E, rimanendo dentro la simbologia, questa relazione appaga e dà gusto al desiderio umano più profondo: «Chi berrà dell'acqua che io gli darò, non avrà più sete in eterno». Davvero, nel Signore, possiamo trovare soddisfazione piena per la nostra umanità. «Credere in Cristo e seguirlo non è solamente una cosa vera e giusta, ma anche bella, capace di colmare la vita di un nuovo splendore e di una gioia profonda, anche in mezzo alle prove», dice Papa Francesco nell'Esortazione Evangelii Gaudium.

Finalmente le parti si sono rovesciate. All'inizio Gesù aveva detto alla samaritana «dammi da bere», ora la samaritana dice a Gesù «dammi quest'acqua». Gesù aveva osato esprimere la sua mancanza e il suo desiderio. Offrendosi così da povero, apre il dialogo che fa esprimere anche alla donna il suo desiderio.
Perciò Gesù osa un passo ulteriore, riconducendo la samaritana alla sua vita concreta: «Hai avuto cinque mariti e quello che hai ora non è tuo marito». Non deve averlo detto assolutamente in tono di giudizio o di rimprovero. Perché diventa addirittura l'elemento che conquista definitivamente la donna. Infatti è proprio questo che essa testimonierà con insistenza agli altri, per invitarli a fare la stessa esperienza del Signore Gesù: «Venite a vedere un uomo che mi ha detto tutto quello che ho fatto... Mi ha detto tutto quello che ho fatto». Riconoscersi conosciuta da Gesù è, per la donna, l'esperienza che la apre a nuovi percorsi di fede nel riconoscere il Signore che è per lei. Vede in Gesù colui che può colmare il suo desiderio di pienezza finora frustrato, vista la sua vita così "variegata".

Proprio per questo si mette a interrogare Gesù su questioni religiose: sull'antagonismo giudei/samaritani riguardo al vero culto a Dio. Gesù risponde che ormai questo dualismo è superato: il «luogo» dove adorare Dio è Lui e la sua carne, donataci nella sua Pasqua (a cui fa riferimento il termine «ora» nel Vangelo di Giovanni).
Per capire l'espressione sugli adoratori in spirito e verità, bisogna partire dalla frase di Gesù: «Il Padre cerca tali adoratori» (letteralmente). È la stessa azione del pastore dopo che ha perduto una pecora o della donna che ha perduto una moneta (cfr. Lc 15,4-10).
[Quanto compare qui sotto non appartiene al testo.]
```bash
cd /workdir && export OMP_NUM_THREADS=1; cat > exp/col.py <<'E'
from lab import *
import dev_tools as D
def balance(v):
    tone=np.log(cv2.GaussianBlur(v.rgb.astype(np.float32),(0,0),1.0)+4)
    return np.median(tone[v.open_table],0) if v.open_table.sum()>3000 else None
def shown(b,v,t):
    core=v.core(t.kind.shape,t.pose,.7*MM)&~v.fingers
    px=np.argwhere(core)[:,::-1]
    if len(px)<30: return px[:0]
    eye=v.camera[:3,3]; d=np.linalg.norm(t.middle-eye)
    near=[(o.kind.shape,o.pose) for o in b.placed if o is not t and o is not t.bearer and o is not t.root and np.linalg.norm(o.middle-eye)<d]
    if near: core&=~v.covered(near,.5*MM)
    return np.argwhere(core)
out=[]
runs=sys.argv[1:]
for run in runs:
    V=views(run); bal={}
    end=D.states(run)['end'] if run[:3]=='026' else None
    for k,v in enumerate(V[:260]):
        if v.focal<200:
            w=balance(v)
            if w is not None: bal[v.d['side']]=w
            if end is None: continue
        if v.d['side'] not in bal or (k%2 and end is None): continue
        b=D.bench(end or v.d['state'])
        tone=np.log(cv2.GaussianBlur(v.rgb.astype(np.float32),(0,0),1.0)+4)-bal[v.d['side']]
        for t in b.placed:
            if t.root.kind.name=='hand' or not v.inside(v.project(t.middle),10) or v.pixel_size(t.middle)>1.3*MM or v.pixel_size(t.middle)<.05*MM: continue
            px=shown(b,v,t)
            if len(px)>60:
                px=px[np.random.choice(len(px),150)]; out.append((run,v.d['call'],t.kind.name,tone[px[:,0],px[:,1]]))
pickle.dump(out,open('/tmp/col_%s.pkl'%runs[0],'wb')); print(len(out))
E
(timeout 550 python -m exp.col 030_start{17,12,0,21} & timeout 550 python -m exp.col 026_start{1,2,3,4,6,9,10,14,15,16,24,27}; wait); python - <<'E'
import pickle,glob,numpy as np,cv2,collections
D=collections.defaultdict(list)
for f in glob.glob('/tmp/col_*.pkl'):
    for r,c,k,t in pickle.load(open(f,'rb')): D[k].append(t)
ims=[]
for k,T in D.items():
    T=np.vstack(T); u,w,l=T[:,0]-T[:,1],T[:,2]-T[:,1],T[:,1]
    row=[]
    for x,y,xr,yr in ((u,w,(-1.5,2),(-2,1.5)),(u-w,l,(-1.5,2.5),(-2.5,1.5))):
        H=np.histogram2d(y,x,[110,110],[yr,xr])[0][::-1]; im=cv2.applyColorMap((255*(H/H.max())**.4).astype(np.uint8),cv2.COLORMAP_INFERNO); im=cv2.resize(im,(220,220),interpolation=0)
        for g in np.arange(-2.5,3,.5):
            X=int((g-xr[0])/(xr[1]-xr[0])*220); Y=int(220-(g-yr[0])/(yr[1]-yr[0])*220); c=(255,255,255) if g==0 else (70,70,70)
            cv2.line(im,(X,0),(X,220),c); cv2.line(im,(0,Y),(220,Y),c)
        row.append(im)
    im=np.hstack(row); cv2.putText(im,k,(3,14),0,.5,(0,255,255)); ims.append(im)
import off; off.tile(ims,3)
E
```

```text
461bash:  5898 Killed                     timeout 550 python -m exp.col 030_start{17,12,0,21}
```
Due parabole che esprimono il rapporto di Dio con i peccatori: Egli cerca, non condanna. I ricercati da Dio sono i peccatori.
Allora, il punto di partenza dell'adorazione è farsi cercare da Dio. Da qui nasce il culto di adorazione: i veri adoratori sono i peccatori, quelli che hanno da offrire a Dio qualcosa di veramente proprio, il peccato, perché tutto il resto è già di Dio (cfr. Sal 50,9-14). Lo Spirito Santo ci fa fare la verità su di noi: peccatori cercati del Signore. E così lo spirito ci porta ad adorare veramente Dio: a riconoscerlo Signore della nostra vita perché ci apre strade di pienezza per la nostra umanità.
Come la donna samaritana, che per questa esperienza diventa poi «discepolamissionaria», come dice Papa Francesco: «Ogni cristiano è missionario nella misura in cui si è incontrato con l'amore di Dio in Cristo Gesù. La samaritana, non appena terminato il suo dialogo con Gesù, divenne missionaria, e molti samaritani credettero in Gesù "per la parola della donna"» (Evangelii Gaudium).